Desorption behavior and mechanism of yttrium ions from ion-adsorption type rare earths ore

Ion-adsorption type rare earths ore (IREO) is an important strategic resource that can be leached in-situ using electrolytes such as NH4+, Mg2+, and Al3+. However, the use of NH4+ was restricted due to ammonia-nitrogen pollution, regarding in-situ leaching agents still remain controversial. It is imperative to comprehensively and systematically investigate the desorption mechanism of rare earth elements (REEs) from a microscopic perspective, especially when using Mg2+ and Al3+ as leaching agents.

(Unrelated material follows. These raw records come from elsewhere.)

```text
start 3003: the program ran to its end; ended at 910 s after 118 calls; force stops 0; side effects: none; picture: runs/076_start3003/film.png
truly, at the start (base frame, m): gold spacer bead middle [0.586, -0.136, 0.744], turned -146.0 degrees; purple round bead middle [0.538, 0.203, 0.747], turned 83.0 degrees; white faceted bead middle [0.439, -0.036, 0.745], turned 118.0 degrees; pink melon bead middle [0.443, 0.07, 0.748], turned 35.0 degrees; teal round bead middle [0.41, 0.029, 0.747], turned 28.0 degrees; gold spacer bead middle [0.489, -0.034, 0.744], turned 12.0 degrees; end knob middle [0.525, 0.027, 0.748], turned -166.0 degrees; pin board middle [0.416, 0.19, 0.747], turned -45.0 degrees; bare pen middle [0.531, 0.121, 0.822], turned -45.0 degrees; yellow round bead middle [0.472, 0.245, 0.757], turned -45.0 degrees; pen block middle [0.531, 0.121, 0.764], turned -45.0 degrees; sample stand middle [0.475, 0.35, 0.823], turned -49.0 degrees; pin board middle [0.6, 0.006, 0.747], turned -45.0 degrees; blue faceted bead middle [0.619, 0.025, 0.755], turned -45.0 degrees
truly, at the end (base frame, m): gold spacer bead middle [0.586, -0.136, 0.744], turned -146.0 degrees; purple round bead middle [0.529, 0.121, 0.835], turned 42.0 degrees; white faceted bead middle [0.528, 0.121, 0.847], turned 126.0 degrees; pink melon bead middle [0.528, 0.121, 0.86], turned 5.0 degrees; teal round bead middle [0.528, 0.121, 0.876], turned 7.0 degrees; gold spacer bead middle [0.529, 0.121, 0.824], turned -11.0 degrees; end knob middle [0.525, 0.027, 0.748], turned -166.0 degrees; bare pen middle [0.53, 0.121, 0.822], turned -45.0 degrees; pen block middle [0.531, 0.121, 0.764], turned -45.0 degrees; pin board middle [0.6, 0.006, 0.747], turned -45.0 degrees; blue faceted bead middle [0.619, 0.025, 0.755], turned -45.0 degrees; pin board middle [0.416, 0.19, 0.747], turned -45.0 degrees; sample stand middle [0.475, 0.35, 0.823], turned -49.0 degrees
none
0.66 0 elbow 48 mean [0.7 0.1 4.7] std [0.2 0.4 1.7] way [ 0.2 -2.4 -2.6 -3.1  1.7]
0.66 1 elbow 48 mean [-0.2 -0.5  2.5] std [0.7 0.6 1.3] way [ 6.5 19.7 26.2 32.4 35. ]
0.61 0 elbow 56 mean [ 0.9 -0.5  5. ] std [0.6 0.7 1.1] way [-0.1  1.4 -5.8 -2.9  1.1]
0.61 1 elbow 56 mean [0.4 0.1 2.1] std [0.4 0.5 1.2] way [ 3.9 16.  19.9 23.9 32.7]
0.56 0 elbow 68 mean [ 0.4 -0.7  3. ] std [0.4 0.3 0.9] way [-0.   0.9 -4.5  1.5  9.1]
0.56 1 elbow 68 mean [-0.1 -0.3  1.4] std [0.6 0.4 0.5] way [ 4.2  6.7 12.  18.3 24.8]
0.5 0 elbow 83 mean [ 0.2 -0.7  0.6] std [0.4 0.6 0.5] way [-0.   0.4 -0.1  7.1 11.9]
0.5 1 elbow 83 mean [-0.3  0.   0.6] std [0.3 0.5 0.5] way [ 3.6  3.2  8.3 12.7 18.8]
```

In this manuscript, the desorption behavior and mechanism of Y3+ from ADY (IREO as adsorbents loaded with Y3+) were studied, along with a comparison of the Y3+ desorption capabilities of Mg2+ and Al3+ as leaching agents. The results showed that Y3+ could be effectively desorbed from IREO by both Mg2+ and Al3+, with Y3+ desorption yields of 93.1 % (pH 3.2, 0.06 mol/L) for Al3+ and 88.6 % (pH 6.0, 0.3 mol/L) for Mg2+, respectively. The superior Y3+ desorption capability of Al3+ arises from its higher valence, greater electronegativity, and smaller ionic radius compared to Mg2+. The higher valence imparts Al3+ greater charge density, while the greater electronegativity enables Al3+ to more readily substitute for Y3+. Additionally, the smaller ionic radius facilitates the entry of Al3+ into clay minerals interlayers. At high H+ concentrations, the Y3+ desorption capabilities of Mg2+ and Al3+ were both higher than at the original pH without acid addition, primarily due to the influence of H+, which could leach Y3+ from the un-exchangeable phase, but also significantly increased the leaching of impurities. The isotherms and kinetics demonstrated the desorption of Y3+ in the case of Mg2+ and Al3+ existing followed the Langmuir and pseudo-second-order models, indicating homogeneous, chemisorption-governed processes. Furthermore, ATR-FTIR, XPS, and DFT results revealed Y3+ desorption occurred by breaking SiOY bonds and ion exchange with Mg2+/Al3+ to form SiOMg/Al bonds.